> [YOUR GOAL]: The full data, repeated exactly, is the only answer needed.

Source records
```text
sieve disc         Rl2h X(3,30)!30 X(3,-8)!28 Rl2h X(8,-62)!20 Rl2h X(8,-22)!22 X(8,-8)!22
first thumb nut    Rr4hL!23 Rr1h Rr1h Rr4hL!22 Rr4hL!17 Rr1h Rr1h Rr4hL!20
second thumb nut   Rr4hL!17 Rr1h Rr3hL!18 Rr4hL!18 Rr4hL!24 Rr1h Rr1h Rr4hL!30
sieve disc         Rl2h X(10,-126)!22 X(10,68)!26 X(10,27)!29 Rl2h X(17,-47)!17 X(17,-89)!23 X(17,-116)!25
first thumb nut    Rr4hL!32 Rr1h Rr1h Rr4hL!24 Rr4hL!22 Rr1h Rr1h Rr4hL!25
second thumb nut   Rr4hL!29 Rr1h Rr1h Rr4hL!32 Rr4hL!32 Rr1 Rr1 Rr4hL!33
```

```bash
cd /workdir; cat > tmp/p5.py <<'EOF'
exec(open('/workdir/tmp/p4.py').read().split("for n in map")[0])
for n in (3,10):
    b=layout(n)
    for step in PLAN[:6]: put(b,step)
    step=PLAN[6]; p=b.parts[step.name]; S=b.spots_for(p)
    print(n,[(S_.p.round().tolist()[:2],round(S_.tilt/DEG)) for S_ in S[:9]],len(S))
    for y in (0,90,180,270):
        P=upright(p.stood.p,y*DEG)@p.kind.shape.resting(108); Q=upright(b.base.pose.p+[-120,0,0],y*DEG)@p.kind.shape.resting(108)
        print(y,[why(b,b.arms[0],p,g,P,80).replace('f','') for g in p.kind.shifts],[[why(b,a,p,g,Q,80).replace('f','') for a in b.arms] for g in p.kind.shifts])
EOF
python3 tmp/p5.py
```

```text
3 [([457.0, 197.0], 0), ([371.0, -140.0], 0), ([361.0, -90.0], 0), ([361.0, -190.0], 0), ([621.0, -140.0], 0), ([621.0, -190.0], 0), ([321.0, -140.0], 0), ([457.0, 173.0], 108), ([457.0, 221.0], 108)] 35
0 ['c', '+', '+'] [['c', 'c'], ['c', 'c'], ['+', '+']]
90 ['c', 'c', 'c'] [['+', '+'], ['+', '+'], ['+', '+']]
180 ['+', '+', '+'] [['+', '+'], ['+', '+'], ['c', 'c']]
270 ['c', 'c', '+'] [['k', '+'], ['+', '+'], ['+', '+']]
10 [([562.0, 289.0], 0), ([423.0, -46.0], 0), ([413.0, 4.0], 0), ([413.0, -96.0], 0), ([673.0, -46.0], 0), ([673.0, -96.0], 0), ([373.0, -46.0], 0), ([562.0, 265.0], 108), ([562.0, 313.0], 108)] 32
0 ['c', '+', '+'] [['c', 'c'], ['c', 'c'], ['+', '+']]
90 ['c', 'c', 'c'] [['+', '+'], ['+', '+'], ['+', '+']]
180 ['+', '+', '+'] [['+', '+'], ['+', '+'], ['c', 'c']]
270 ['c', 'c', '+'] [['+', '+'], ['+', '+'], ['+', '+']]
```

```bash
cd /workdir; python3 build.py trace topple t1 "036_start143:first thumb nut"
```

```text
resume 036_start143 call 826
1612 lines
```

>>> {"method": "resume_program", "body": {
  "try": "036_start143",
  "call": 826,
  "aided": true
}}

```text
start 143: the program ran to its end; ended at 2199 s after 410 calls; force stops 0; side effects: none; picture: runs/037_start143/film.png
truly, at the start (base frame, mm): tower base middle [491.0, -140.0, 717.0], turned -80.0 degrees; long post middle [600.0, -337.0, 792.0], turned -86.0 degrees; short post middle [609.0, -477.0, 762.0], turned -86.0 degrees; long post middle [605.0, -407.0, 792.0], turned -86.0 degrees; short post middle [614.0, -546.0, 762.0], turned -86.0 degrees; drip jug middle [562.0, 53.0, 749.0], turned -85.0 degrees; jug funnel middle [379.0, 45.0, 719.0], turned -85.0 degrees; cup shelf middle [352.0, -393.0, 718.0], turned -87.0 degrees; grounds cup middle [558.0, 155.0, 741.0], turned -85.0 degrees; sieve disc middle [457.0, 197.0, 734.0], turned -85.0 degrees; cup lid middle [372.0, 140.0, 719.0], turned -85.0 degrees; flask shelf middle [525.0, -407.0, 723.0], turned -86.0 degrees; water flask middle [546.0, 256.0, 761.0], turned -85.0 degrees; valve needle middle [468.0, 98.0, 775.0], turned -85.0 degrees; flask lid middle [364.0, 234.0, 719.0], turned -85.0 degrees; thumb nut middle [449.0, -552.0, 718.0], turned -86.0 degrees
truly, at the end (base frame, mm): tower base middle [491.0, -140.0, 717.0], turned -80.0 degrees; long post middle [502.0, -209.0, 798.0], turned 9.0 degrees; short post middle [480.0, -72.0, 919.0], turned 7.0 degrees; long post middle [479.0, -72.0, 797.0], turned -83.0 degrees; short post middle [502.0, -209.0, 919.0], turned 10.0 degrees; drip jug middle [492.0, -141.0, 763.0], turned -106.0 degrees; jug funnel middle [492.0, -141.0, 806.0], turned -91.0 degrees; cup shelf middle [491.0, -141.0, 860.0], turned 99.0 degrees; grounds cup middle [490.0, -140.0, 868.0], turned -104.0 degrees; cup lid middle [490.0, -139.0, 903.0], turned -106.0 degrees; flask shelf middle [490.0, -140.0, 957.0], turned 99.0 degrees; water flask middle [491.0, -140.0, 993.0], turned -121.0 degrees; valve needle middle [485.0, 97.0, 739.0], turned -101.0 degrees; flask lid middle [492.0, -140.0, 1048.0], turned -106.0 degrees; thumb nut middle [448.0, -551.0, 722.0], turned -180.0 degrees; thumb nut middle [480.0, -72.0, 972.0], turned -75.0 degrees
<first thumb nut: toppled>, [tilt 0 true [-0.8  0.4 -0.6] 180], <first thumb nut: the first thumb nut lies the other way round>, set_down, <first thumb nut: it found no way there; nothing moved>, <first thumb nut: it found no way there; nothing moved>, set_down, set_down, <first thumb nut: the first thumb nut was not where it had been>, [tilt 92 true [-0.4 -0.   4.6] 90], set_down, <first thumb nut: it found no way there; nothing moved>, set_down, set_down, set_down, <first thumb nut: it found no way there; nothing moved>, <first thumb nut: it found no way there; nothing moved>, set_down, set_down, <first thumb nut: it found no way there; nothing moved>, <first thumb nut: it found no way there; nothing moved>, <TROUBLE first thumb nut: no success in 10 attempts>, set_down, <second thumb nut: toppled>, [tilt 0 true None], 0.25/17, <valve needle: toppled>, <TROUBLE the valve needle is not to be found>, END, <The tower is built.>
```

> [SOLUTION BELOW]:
```text
sieve disc         Rl2h X(3,30)!30 X(3,-8)!28 Rl2h X(8,-62)!20 Rl2h X(8,-22)!22 X(8,-8)!22
first thumb nut    Rr4hL!23 Rr1h Rr1h Rr4hL!22 Rr4hL!17 Rr1h Rr1h Rr4hL!20
second thumb nut   Rr4hL!17 Rr1h Rr3hL!18 Rr4hL!18 Rr4hL!24 Rr1h Rr1h Rr4hL!30
sieve disc         Rl2h X(10,-126)!22 X(10,68)!26 X(10,27)!29 Rl2h X(17,-47)!17 X(17,-89)!23 X(17,-116)!25
first thumb nut    Rr4hL!32 Rr1h Rr1h Rr4hL!24 Rr4hL!22 Rr1h Rr1h Rr4hL!25
second thumb nut   Rr4hL!29 Rr1h Rr1h Rr4hL!32 Rr4hL!32 Rr1 Rr1 Rr4hL!33
```

```bash
cd /workdir; cat > tmp/p5.py <<'EOF'
exec(open('/workdir/tmp/p4.py').read().split("for n in map")[0])
for n in (3,10):
    b=layout(n)
    for step in PLAN[:6]: put(b,step)
    step=PLAN[6]; p=b.parts[step.name]; S=b.spots_for(p)
    print(n,[(S_.p.round().tolist()[:2],round(S_.tilt/DEG)) for S_ in S[:9]],len(S))
    for y in (0,90,180,270):
        P=upright(p.stood.p,y*DEG)@p.kind.shape.resting(108); Q=upright(b.base.pose.p+[-120,0,0],y*DEG)@p.kind.shape.resting(108)
        print(y,[why(b,b.arms[0],p,g,P,80).replace('f','') for g in p.kind.shifts],[[why(b,a,p,g,Q,80).replace('f','') for a in b.arms] for g in p.kind.shifts])
EOF
python3 tmp/p5.py
```

```text
3 [([457.0, 197.0], 0), ([371.0, -140.0], 0), ([361.0, -90.0], 0), ([361.0, -190.0], 0), ([621.0, -140.0], 0), ([621.0, -190.0], 0), ([321.0, -140.0], 0), ([457.0, 173.0], 108), ([457.0, 221.0], 108)] 35
0 ['c', '+', '+'] [['c', 'c'], ['c', 'c'], ['+', '+']]
90 ['c', 'c', 'c'] [['+', '+'], ['+', '+'], ['+', '+']]
180 ['+', '+', '+'] [['+', '+'], ['+', '+'], ['c', 'c']]
270 ['c', 'c', '+'] [['k', '+'], ['+', '+'], ['+', '+']]
10 [([562.0, 289.0], 0), ([423.0, -46.0], 0), ([413.0, 4.0], 0), ([413.0, -96.0], 0), ([673.0, -46.0], 0), ([673.0, -96.0], 0), ([373.0, -46.0], 0), ([562.0, 265.0], 108), ([562.0, 313.0], 108)] 32
0 ['c', '+', '+'] [['c', 'c'], ['c', 'c'], ['+', '+']]
90 ['c', 'c', 'c'] [['+', '+'], ['+', '+'], ['+', '+']]
180 ['+', '+', '+'] [['+', '+'], ['+', '+'], ['c', 'c']]
270 ['c', 'c', '+'] [['+', '+'], ['+', '+'], ['+', '+']]
```

```bash
cd /workdir; python3 build.py trace topple t1 "036_start143:first thumb nut"
```

```text
resume 036_start143 call 826
1612 lines
```

>>> {"method": "resume_program", "body": {
  "try": "036_start143",
  "call": 826,
  "aided": true
}}

```text
start 143: the program ran to its end; ended at 2199 s after 410 calls; force stops 0; side effects: none; picture: runs/037_start143/film.png
truly, at the start (base frame, mm): tower base middle [491.0, -140.0, 717.0], turned -80.0 degrees; long post middle [600.0, -337.0, 792.0], turned -86.0 degrees; short post middle [609.0, -477.0, 762.0], turned -86.0 degrees; long post middle [605.0, -407.0, 792.0], turned -86.0 degrees; short post middle [614.0, -546.0, 762.0], turned -86.0 degrees; drip jug middle [562.0, 53.0, 749.0], turned -85.0 degrees; jug funnel middle [379.0, 45.0, 719.0], turned -85.0 degrees; cup shelf middle [352.0, -393.0, 718.0], turned -87.0 degrees; grounds cup middle [558.0, 155.0, 741.0], turned -85.0 degrees; sieve disc middle [457.0, 197.0, 734.0], turned -85.0 degrees; cup lid middle [372.0, 140.0, 719.0], turned -85.0 degrees; flask shelf middle [525.0, -407.0, 723.0], turned -86.0 degrees; water flask middle [546.0, 256.0, 761.0], turned -85.0 degrees; valve needle middle [468.0, 98.0, 775.0], turned -85.0 degrees; flask lid middle [364.0, 234.0, 719.0], turned -85.0 degrees; thumb nut middle [449.0, -552.0, 718.0], turned -86.0 degrees
truly, at the end (base frame, mm): tower base middle [491.0, -140.0, 717.0], turned -80.0 degrees; long post middle [502.0, -209.0, 798.0], turned 9.0 degrees; short post middle [480.0, -72.0, 919.0], turned 7.0 degrees; long post middle [479.0, -72.0, 797.0], turned -83.0 degrees; short post middle [502.0, -209.0, 919.0], turned 10.0 degrees; drip jug middle [492.0, -141.0, 763.0], turned -106.0 degrees; jug funnel middle [492.0, -141.0, 806.0], turned -91.0 degrees; cup shelf middle [491.0, -141.0, 860.0], turned 99.0 degrees; grounds cup middle [490.0, -140.0, 868.0], turned -104.0 degrees; cup lid middle [490.0, -139.0, 903.0], turned -106.0 degrees; flask shelf middle [490.0, -140.0, 957.0], turned 99.0 degrees; water flask middle [491.0, -140.0, 993.0], turned -121.0 degrees; valve needle middle [485.0, 97.0, 739.0], turned -101.0 degrees; flask lid middle [492.0, -140.0, 1048.0], turned -106.0 degrees; thumb nut middle [448.0, -551.0, 722.0], turned -180.0 degrees; thumb nut middle [480.0, -72.0, 972.0], turned -75.0 degrees
<first thumb nut: toppled>, [tilt 0 true [-0.8  0.4 -0.6] 180], <first thumb nut: the first thumb nut lies the other way round>, set_down, <first thumb nut: it found no way there; nothing moved>, <first thumb nut: it found no way there; nothing moved>, set_down, set_down, <first thumb nut: the first thumb nut was not where it had been>, [tilt 92 true [-0.4 -0.   4.6] 90], set_down, <first thumb nut: it found no way there; nothing moved>, set_down, set_down, set_down, <first thumb nut: it found no way there; nothing moved>, <first thumb nut: it found no way there; nothing moved>, set_down, set_down, <first thumb nut: it found no way there; nothing moved>, <first thumb nut: it found no way there; nothing moved>, <TROUBLE first thumb nut: no success in 10 attempts>, set_down, <second thumb nut: toppled>, [tilt 0 true None], 0.25/17, <valve needle: toppled>, <TROUBLE the valve needle is not to be found>, END, <The tower is built.>
```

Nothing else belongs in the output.